Jimena detiene su coche. En la radio suena Fly me to the moon desde la voz de Tony Bennett. Hace más de cinco horas y dos vinos que la noche ha ensombrecido el día. Mientras mira el brillo de las gotas de agua sobre el cristal se pregunta que ha pasado. La visión de él tomándola por los hombros con sus manos al entrar en la consulta, inyectando horas de una conversación espumosa, y el hosco silencio de su despedida hablan de dos personas diferentes. Tal vez, escindidas.

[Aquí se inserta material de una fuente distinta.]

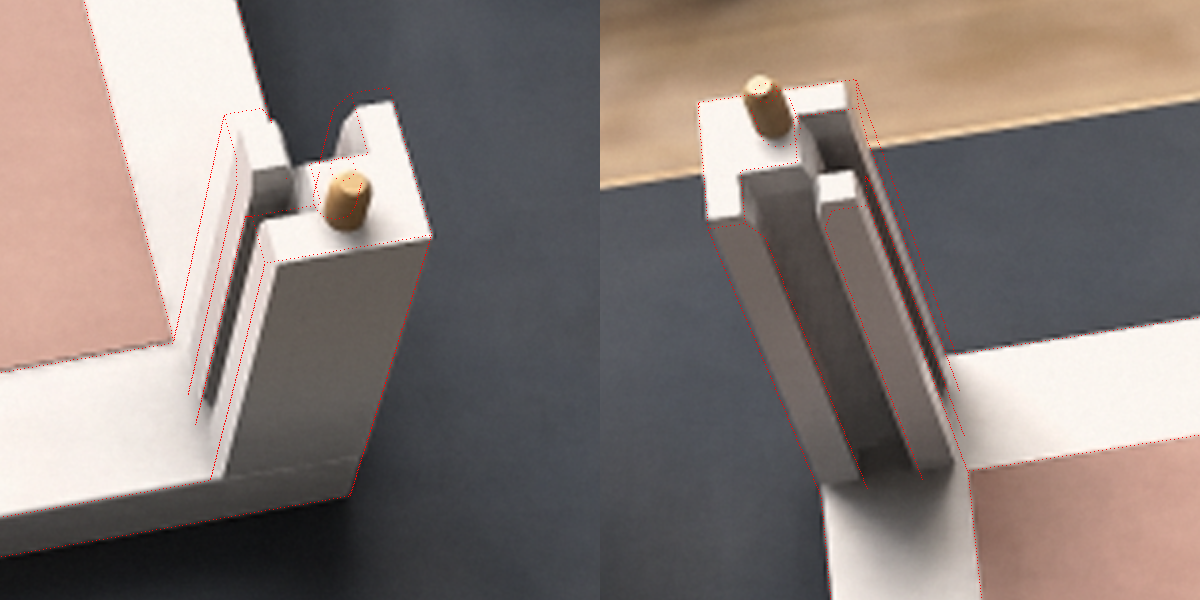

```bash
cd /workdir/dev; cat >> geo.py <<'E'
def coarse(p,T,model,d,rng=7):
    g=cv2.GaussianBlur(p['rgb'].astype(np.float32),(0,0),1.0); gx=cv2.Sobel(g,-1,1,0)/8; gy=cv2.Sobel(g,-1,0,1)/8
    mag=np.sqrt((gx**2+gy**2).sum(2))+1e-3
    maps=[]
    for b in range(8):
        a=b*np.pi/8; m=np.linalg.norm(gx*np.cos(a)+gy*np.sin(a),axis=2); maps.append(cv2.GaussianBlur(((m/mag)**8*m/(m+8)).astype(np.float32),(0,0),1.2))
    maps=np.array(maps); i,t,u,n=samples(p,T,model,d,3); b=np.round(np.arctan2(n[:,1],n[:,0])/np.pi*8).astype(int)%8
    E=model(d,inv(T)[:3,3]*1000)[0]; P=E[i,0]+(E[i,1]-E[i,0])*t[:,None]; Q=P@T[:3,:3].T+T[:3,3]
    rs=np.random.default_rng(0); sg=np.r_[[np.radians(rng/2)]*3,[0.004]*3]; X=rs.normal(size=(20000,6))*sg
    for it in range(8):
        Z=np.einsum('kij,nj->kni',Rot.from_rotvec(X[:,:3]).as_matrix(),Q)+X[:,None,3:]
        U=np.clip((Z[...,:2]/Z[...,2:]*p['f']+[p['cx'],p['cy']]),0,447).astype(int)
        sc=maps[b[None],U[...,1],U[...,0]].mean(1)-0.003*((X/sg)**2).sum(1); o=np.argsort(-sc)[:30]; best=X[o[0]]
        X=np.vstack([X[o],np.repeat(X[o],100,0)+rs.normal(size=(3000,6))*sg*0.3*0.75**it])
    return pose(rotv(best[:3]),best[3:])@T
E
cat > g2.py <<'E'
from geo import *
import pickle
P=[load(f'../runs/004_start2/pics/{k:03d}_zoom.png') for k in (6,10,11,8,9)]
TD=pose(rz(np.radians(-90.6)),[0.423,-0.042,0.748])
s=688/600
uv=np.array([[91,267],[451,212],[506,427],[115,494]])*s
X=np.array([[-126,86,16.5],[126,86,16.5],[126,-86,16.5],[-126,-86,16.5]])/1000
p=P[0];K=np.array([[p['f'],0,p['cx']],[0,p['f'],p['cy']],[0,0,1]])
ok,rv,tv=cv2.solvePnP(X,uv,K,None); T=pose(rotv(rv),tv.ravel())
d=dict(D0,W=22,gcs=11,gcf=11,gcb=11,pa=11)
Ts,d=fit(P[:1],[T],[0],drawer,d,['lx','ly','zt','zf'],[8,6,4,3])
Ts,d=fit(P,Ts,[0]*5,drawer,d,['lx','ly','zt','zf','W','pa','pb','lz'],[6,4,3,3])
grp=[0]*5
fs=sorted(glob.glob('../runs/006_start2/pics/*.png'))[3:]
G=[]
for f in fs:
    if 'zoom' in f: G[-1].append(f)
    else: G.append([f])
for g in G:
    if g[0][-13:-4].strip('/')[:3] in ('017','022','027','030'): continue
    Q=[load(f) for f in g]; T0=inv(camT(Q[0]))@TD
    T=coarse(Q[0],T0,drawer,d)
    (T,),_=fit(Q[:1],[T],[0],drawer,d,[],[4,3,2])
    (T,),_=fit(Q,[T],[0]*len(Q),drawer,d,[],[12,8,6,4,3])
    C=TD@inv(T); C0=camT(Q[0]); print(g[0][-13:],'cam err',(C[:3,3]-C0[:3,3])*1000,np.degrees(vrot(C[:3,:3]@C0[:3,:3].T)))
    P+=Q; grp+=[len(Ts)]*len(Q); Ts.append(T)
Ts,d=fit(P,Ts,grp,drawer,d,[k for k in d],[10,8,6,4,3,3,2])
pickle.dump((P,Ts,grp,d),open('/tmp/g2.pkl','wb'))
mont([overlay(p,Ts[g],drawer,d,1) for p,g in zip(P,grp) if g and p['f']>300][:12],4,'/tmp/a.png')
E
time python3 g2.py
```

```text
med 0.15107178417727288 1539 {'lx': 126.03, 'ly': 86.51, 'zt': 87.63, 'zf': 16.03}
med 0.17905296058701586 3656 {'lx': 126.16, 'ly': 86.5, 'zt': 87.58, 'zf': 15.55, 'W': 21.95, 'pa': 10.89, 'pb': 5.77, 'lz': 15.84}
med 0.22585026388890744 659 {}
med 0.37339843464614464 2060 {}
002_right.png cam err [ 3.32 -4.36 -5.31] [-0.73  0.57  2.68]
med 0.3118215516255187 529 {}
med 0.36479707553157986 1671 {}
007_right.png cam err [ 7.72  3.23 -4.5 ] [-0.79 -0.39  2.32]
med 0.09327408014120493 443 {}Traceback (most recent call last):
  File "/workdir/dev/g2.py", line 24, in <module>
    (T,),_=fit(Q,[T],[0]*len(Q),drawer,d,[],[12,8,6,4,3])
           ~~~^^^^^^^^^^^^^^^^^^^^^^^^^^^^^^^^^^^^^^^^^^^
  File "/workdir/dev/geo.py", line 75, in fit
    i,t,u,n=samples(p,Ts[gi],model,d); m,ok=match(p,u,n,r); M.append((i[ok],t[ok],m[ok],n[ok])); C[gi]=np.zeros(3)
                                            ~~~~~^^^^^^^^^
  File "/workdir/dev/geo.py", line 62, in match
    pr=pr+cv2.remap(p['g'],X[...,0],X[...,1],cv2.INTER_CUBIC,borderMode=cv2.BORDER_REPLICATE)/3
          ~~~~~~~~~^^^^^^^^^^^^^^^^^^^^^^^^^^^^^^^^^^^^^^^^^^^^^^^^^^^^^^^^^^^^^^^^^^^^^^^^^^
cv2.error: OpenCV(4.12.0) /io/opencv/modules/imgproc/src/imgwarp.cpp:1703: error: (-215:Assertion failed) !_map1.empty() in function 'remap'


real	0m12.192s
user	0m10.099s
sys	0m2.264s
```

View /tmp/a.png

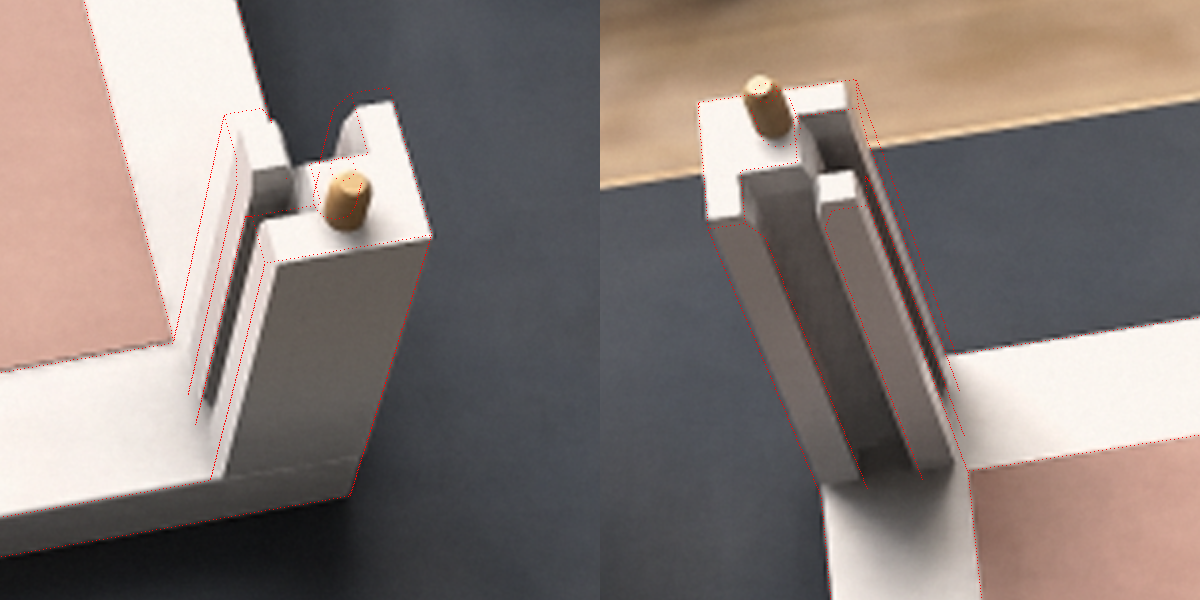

La primera vez que lo vió se sintió acogida por su extraña amabilidad. Parecía que su presencia entera la esperaba. Cuando Jimena llegó a la consulta de aquel médico le pareció respirar oxígeno de otro siglo, alguno que debió ser más humano. Entre huesos y posologías, ella le observaba. Observaba su mano deslizándose sobre el papel, anotando su medicina. Ese movimiento tan indefenso como seguro, tan civilizado y silvestre al mismo tiempo le resultaba muy familiar.

Ella era la última visita de la jornada y no hubo reloj que impidiese llegar de los dolores de muñeca a los dolores del alma.  No había otra ruta posible en sus mapas. Tenían tanto en común. Ella sabía de lo alquímico de esos espacios donde las personas van a curar sus heridas. Donde todo y nada necesita ser contado.

La Navidad estaba cerca y habían llegado botellas de agradecimiento repletas de vino. Mientras él dejaba caer aquel caldo granate sobre las copas, Jimena le escuchaba y palpaba su orfandad.  En su palabra y su silencio, veía al buscador incansable que teme no sentirse arraigado a ninguna órbita.

Jimena era hija de uno de los más reconocidos psiquiatras de Alemania. Por pura devoción paterna se formó como psiquiatra, descubriendo que su mejor manera de estar en el mundo era aportar algo que de verdad fuera suave brisa en las alas de sus pacientes. Nada distanciaba su nombre de su profesión, su cuerpo de su diván. Por eso le costaba tan poco encontrar a ese huésped que habita las verdades y mentiras que todos cuentan.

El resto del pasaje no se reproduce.